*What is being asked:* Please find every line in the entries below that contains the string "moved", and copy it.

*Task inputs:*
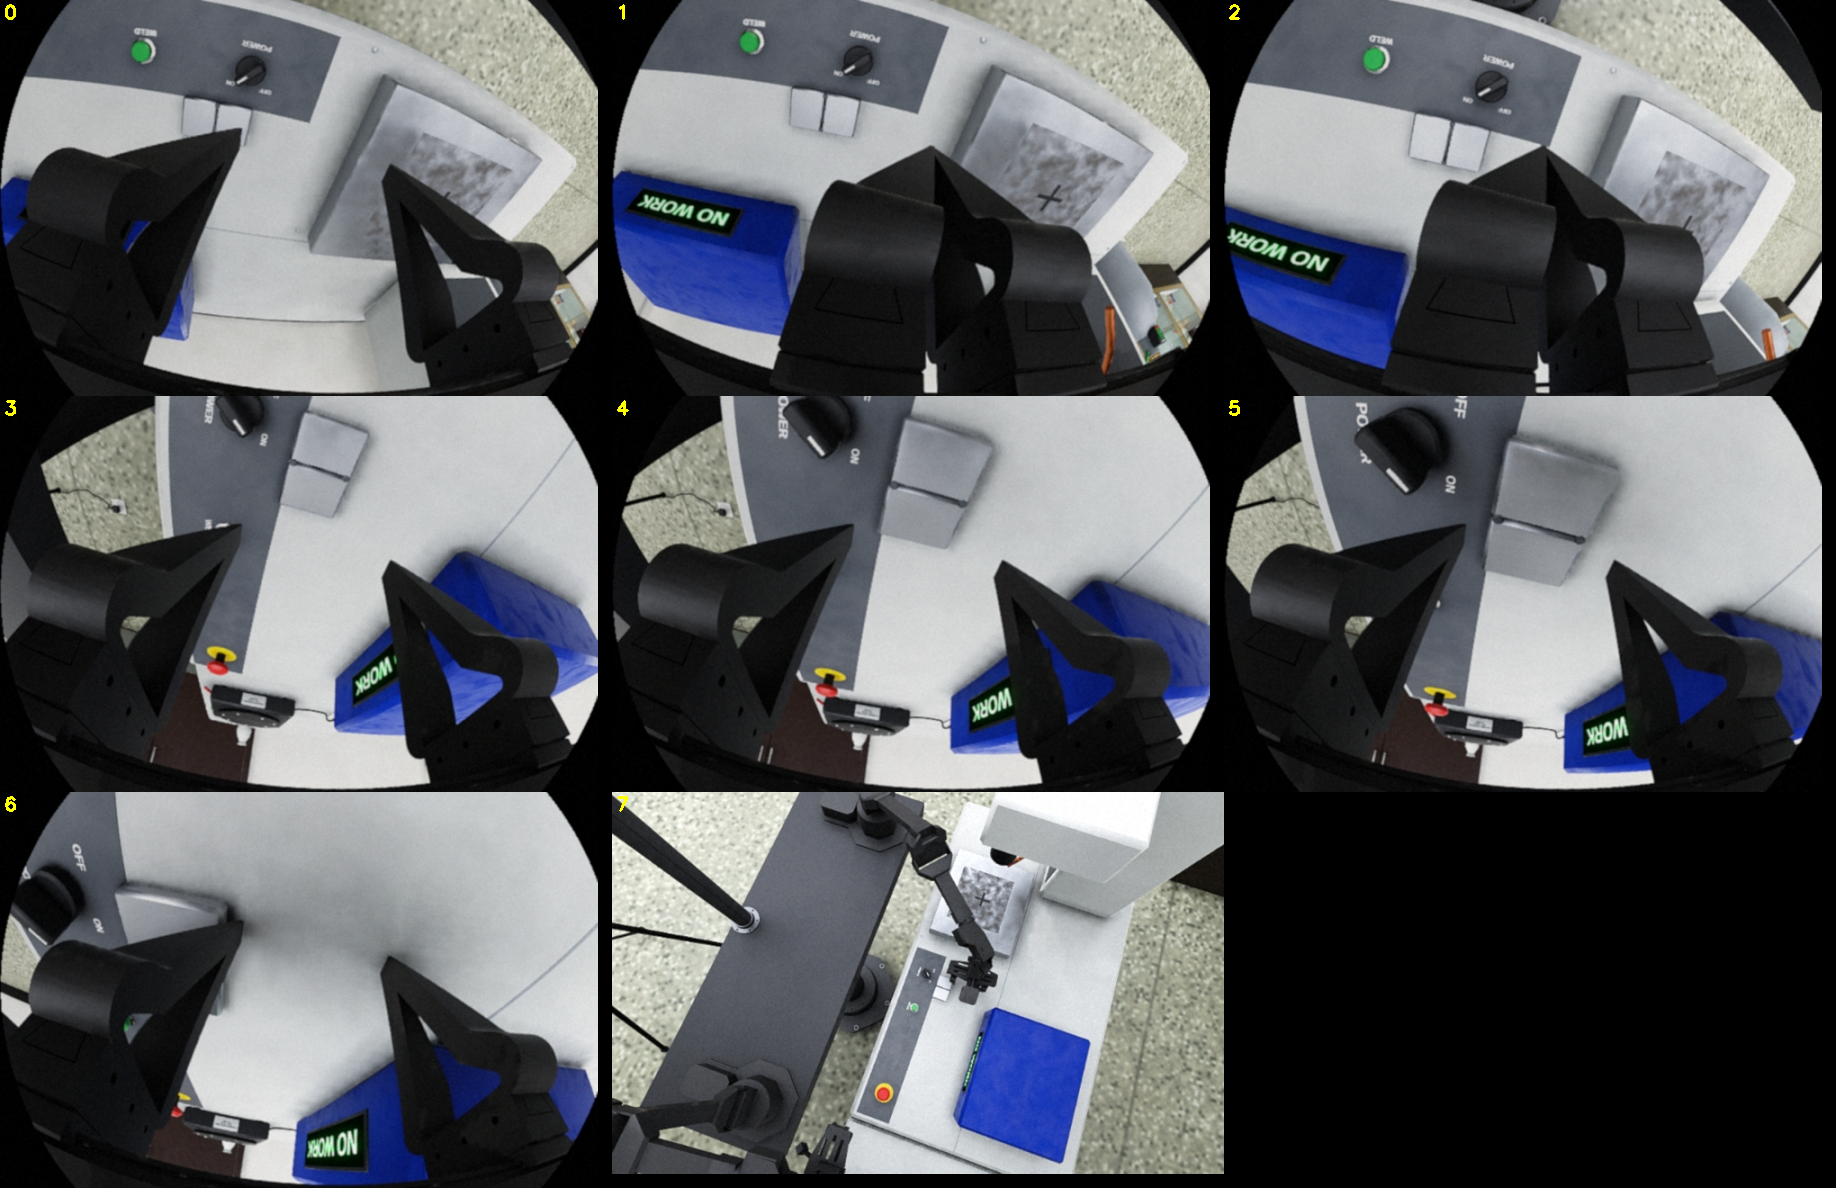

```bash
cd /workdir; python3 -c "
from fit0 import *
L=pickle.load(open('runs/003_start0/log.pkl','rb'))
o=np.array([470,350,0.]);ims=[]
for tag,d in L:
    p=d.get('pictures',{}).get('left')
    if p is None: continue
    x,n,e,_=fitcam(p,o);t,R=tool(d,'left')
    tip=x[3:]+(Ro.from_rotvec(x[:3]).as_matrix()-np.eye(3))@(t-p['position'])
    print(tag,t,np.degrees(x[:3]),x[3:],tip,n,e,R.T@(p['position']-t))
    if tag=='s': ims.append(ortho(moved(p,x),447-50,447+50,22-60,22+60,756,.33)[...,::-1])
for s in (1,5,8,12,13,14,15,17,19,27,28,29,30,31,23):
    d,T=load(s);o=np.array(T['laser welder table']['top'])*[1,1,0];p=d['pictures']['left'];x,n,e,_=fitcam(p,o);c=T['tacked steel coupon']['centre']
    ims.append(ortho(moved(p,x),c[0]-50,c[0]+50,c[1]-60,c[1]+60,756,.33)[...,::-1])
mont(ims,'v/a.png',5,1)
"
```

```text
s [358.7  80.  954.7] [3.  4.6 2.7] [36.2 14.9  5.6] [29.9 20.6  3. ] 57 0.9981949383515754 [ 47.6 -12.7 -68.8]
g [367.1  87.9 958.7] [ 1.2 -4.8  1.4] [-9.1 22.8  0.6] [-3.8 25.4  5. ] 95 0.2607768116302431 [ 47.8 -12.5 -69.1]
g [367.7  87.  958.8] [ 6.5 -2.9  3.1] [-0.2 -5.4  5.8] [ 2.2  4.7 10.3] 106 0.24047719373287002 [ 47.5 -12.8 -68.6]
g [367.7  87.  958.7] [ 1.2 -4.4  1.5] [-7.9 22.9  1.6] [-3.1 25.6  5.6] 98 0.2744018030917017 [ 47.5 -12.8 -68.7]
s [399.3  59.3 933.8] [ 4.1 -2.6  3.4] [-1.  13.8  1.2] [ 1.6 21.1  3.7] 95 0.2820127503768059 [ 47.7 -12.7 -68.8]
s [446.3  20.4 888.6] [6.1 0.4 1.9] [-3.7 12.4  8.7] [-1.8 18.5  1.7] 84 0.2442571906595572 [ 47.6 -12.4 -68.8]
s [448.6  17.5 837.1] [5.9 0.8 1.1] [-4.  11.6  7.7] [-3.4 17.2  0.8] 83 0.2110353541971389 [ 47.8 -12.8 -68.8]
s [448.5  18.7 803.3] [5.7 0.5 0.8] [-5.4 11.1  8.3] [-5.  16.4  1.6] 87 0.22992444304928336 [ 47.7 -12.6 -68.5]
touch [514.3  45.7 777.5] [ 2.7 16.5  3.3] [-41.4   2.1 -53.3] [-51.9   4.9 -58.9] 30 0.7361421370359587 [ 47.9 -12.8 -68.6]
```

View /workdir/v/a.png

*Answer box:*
    if tag=='s': ims.append(ortho(moved(p,x),447-50,447+50,22-60,22+60,756,.33)[...,::-1])
    ims.append(ortho(moved(p,x),c[0]-50,c[0]+50,c[1]-60,c[1]+60,756,.33)[...,::-1])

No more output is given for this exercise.